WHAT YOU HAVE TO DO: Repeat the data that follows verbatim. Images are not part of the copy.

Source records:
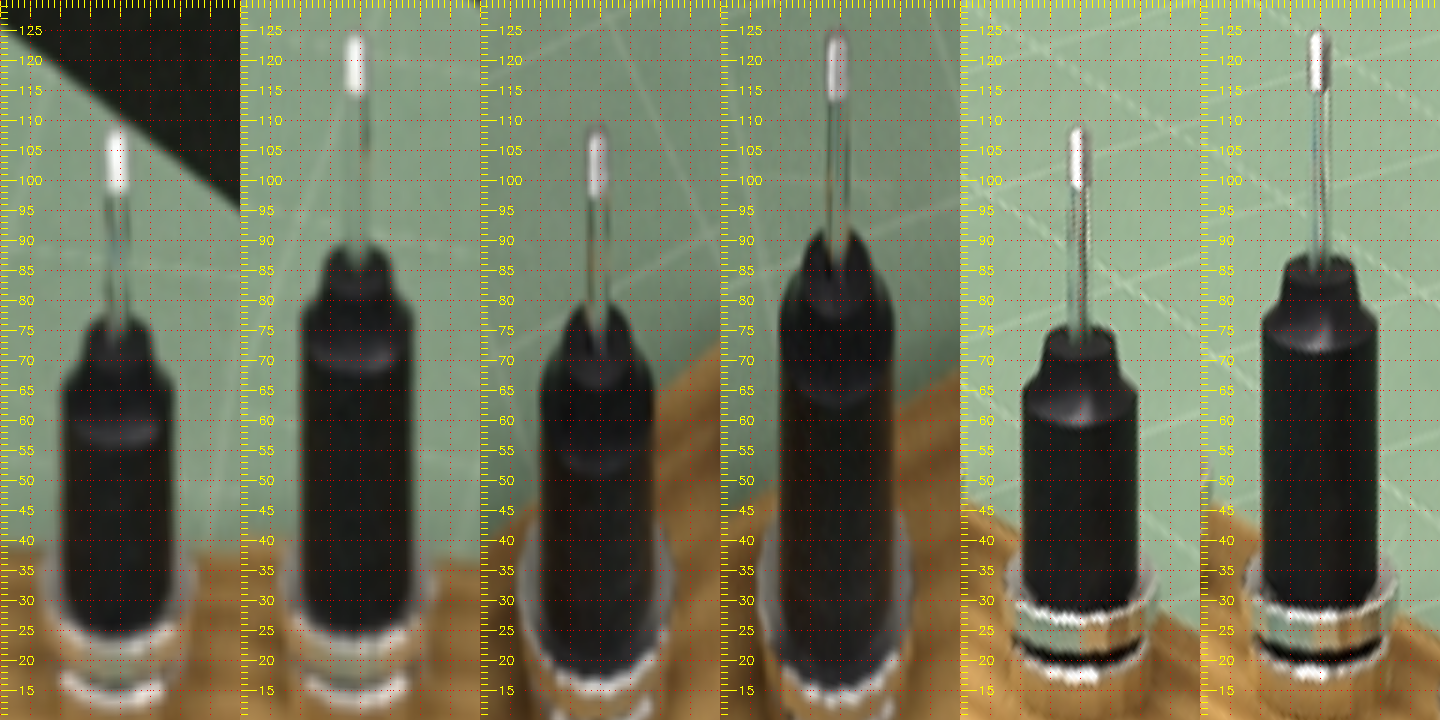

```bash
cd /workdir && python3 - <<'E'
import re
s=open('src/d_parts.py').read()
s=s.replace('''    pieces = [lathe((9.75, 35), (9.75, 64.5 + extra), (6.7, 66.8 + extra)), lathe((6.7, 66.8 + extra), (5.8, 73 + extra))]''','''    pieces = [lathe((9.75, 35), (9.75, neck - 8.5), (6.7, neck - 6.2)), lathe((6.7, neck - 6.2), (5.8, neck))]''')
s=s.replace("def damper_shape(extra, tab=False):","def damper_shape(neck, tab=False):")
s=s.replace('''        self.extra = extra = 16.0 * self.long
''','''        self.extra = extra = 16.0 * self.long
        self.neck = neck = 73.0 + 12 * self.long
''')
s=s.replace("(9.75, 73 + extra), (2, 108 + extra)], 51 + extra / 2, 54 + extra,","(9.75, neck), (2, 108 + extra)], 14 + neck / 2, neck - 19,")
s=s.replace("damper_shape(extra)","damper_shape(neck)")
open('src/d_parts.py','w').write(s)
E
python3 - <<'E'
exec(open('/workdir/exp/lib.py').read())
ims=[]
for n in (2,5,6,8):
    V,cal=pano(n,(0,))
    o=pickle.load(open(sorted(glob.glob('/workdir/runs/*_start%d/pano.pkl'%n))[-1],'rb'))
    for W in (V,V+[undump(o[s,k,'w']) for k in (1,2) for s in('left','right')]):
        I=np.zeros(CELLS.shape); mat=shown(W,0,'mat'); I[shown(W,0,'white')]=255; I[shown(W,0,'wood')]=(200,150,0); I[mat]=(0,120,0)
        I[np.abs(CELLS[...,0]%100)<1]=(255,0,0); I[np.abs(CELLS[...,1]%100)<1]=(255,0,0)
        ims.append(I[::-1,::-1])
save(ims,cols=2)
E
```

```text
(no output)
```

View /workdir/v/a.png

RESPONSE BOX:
```bash
cd /workdir && python3 - <<'E'
import re
s=open('src/d_parts.py').read()
s=s.replace('''    pieces = [lathe((9.75, 35), (9.75, 64.5 + extra), (6.7, 66.8 + extra)), lathe((6.7, 66.8 + extra), (5.8, 73 + extra))]''','''    pieces = [lathe((9.75, 35), (9.75, neck - 8.5), (6.7, neck - 6.2)), lathe((6.7, neck - 6.2), (5.8, neck))]''')
s=s.replace("def damper_shape(extra, tab=False):","def damper_shape(neck, tab=False):")
s=s.replace('''        self.extra = extra = 16.0 * self.long
''','''        self.extra = extra = 16.0 * self.long
        self.neck = neck = 73.0 + 12 * self.long
''')
s=s.replace("(9.75, 73 + extra), (2, 108 + extra)], 51 + extra / 2, 54 + extra,","(9.75, neck), (2, 108 + extra)], 14 + neck / 2, neck - 19,")
s=s.replace("damper_shape(extra)","damper_shape(neck)")
open('src/d_parts.py','w').write(s)
E
python3 - <<'E'
exec(open('/workdir/exp/lib.py').read())
ims=[]
for n in (2,5,6,8):
    V,cal=pano(n,(0,))
    o=pickle.load(open(sorted(glob.glob('/workdir/runs/*_start%d/pano.pkl'%n))[-1],'rb'))
    for W in (V,V+[undump(o[s,k,'w']) for k in (1,2) for s in('left','right')]):
        I=np.zeros(CELLS.shape); mat=shown(W,0,'mat'); I[shown(W,0,'white')]=255; I[shown(W,0,'wood')]=(200,150,0); I[mat]=(0,120,0)
        I[np.abs(CELLS[...,0]%100)<1]=(255,0,0); I[np.abs(CELLS[...,1]%100)<1]=(255,0,0)
        ims.append(I[::-1,::-1])
save(ims,cols=2)
E
```

```text
(no output)
```

View /workdir/v/a.png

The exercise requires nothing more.